First we travel over to the actual grocery store, the one that features actual groceries. It has several names; Von's, Pavillions, or Paladium, which is what I call it because I can't remember the first two. I have come to know Paladium like the back of my hand. I know where all the 'naughty' aisles are and where all the 'boring' aisles are. For example, the frozen pizza aisle, which is roughly the length of the autobon, is a 'naughty' aisle. Often times I'll dash off in a frenzied trot as soon as we enter the store and a half hour later Angie has to call me on my cell to find me. It has all the earmarks of a black-ops procedure because at this point it becomes about getting stuff into the cart without Angie seeing it. Fairly easy if I'm clandestine enough. She tends to leave the cart unattended for periods of time while she gropes produce. At this juncture my mission is to get the frozen pizza or handful of frozen burritos or pint of chocolate chip cookie dough into the cart and make a quick retreat without being spotted. I've discovered that she is unwilling to make a scene at the check out counter if the item is already in the cart. If she discovers the item beforehand she can simply toss it aside and plead ignorance. The whole operation demands stealth and strategy on my part.

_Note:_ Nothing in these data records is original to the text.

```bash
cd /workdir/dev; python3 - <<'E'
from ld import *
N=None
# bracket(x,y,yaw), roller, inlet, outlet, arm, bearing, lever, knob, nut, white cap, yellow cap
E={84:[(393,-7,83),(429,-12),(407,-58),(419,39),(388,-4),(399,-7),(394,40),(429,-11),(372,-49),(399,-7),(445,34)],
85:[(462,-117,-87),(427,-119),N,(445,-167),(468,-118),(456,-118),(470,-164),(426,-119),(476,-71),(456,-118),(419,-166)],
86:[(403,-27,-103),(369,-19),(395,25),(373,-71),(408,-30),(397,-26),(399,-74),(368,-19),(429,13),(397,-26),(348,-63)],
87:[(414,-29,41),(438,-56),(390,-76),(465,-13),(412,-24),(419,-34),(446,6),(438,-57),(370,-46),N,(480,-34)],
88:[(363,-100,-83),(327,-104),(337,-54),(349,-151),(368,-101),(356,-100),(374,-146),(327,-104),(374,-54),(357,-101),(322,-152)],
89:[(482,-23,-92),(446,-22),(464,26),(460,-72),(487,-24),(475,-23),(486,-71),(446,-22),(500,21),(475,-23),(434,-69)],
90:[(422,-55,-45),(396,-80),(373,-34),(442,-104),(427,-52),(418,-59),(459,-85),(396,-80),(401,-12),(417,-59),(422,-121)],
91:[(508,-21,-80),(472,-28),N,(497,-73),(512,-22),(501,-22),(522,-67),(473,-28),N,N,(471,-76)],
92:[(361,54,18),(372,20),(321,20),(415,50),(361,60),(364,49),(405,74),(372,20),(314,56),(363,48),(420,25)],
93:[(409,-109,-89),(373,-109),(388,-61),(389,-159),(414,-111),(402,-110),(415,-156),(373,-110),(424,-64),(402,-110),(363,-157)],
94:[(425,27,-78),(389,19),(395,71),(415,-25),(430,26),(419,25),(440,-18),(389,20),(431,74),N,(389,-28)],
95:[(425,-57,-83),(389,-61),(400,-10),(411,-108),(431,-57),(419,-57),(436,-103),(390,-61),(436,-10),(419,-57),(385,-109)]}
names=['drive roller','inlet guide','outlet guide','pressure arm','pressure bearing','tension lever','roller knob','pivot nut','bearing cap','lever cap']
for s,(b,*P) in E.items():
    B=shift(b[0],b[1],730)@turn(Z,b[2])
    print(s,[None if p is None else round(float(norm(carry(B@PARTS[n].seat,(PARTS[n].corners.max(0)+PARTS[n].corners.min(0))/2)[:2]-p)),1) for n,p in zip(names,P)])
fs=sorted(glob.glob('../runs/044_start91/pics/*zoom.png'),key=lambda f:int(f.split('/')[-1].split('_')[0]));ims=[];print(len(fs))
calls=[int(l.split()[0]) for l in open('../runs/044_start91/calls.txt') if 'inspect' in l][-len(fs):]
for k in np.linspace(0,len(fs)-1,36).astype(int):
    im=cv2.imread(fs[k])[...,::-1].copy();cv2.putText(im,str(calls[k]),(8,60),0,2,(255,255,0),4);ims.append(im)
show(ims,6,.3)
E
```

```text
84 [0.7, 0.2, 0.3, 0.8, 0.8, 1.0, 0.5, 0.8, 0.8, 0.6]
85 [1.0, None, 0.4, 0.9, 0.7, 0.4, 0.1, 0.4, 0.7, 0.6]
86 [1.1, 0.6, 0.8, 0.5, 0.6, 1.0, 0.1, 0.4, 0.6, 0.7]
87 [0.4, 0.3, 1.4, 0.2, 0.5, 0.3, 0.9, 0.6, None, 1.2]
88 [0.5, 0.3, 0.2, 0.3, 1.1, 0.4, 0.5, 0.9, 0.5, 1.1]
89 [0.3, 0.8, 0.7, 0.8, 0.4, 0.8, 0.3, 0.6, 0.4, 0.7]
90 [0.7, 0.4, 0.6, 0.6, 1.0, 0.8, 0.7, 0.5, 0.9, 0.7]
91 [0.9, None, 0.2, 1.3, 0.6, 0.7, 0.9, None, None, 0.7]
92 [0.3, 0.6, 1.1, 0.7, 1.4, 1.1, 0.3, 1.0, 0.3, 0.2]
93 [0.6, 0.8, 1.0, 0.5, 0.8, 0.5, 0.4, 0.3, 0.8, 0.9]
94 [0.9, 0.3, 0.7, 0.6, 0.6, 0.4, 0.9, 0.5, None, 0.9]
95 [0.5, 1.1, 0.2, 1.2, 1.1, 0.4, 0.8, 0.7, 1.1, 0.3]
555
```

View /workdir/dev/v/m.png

Next, we drive over to the 'Armenian Market.' Which is code for 'Combat.' The Armenian Market is a hodge-podge of unpronounceable foodstuffs and jams and jellies containing pomegranate and olives. It is also a terrifying experience in that I usually have to grapple middle-aged Armenian women with mustaches. They're a tough and saavy lot, these women. The trick is, I've found over the months, not to let them get you on the ground. Best to use my reach and speed of hand. Just flicker light jabs at them and then wait for an opening when I can really let fly a haymaker. Once they've got you on the ground, they're tenacious. They bite and throw short hooks to the kidneys. And they use their weight advantage to keep you pinned. Plus there's that constant jabbering in their mother tongue, which I'm sure is trash talk, but I can't understand it so it's fairly wasted on me. Now and then another hefty, European, bearded woman will pause in her shopping to deliver a quick, pointed-boot kick to the ribs if I'm already down. They stick together, those Armenians. But, alas, The Armenian Market has 'cheap chicken,' according to Angie, so we have to go. You can't show any fear as you enter The Armenian Market, otherwise they'll swarm you like early morning hungry pigs in the Ozarks. So usually as soon as we enter I bellow at the top of my lungs, "Who wants a piece of me!?" Like timber wolves surprised in their den, they scatter and assess the situation before attacking. This gives Angie, usually, just enough time to get some 'cheap chicken' and make a getaway. Sometimes I take a broom handle with me and start banging it on the wall creating a distraction while she bolts for the chicken. It's all pretty unnerving. I sort of see myself as Charlton Heston in The Omega Man during these trips. Taking on the Armenian women full-on is futile. One has to outsmart them.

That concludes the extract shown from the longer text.